Y no fue sino hasta el 30 de marzo de 1842 cuando el médico estadunidense Crawford Long, residente en la ciudad de Jefferson, Georgia, usó el éter para adormilar a un joven, identificado como James Venable, y extraerle así uno de dos tumores sebáceos en la nuca.
 
La operación fue simple, si se quiere. Venable se sentó en una silla donde se le aplicó un pañuelo empapado en éter sobre nariz y boca. Acto seguido, se le reclinó boca abajo y Long removió el ciste.
 
Los testigos fueron Andrew y William Thurmond y Edmund Rawls. Dos meses después, Long repitió el procedimiento para extraer el segundo quiste.
 
Long cobró dos dólares por cada operación, más 25 centavos por el costo del éter.
 
Pero lleno de dudas y con la creencia de que el proceso habría sido usado antes, no lo patentó.
 
Fue así como cinco años después, en octubre de 1847, el odontólogo Morton experimentó con éter para también extraer la muela de un paciente y al ver que no había dolor pidió el apoyo de otro doctor, de apellido Warren, cirujano del Massachusetts General Hospital, para hacer una demostración.
 
En la operación se extirpó un tumor del cuello de un paciente sin que hubiera dolor.

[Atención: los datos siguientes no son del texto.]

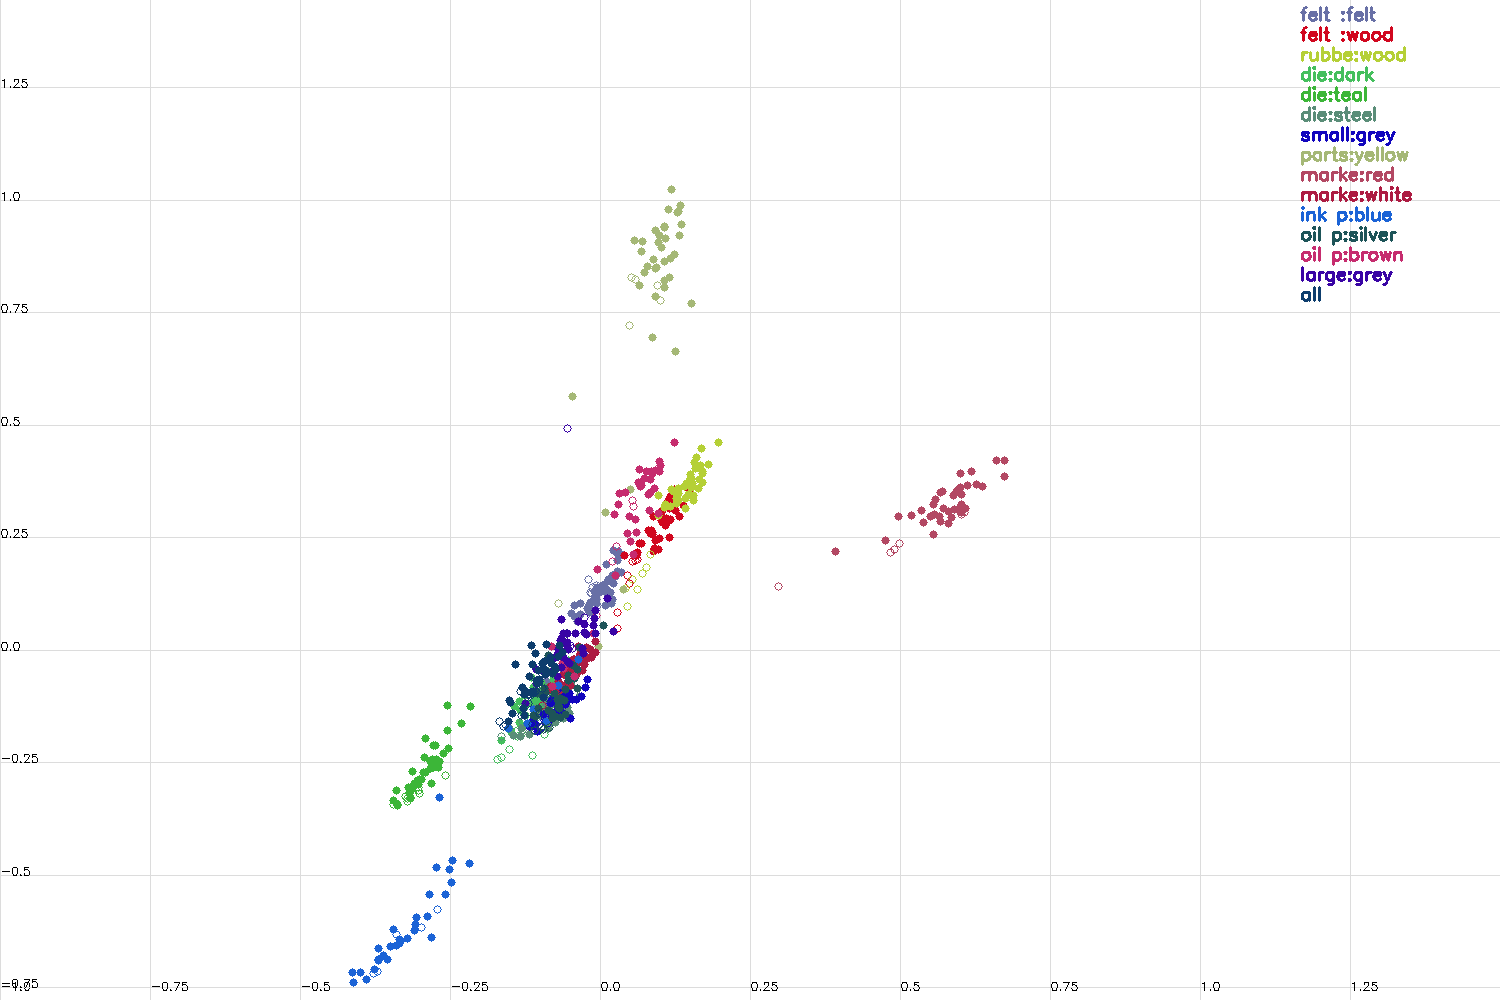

Warren, entusiasmado, exclamó: “¡Señores, esto no es un truco!”.
 
El episodio es considerado como el nacimiento de la anestesiología moderna y el salón donde ocurrió es conocido aun ahora como el “ether dome”.
 
Con todo, no fue el fin de la historia: después hubo años, si no décadas de debates y demandas entre quienes consideraban a Long o a Morton como el creador del procedimiento. El éter puede adormilar, pero el dinero hace despertar.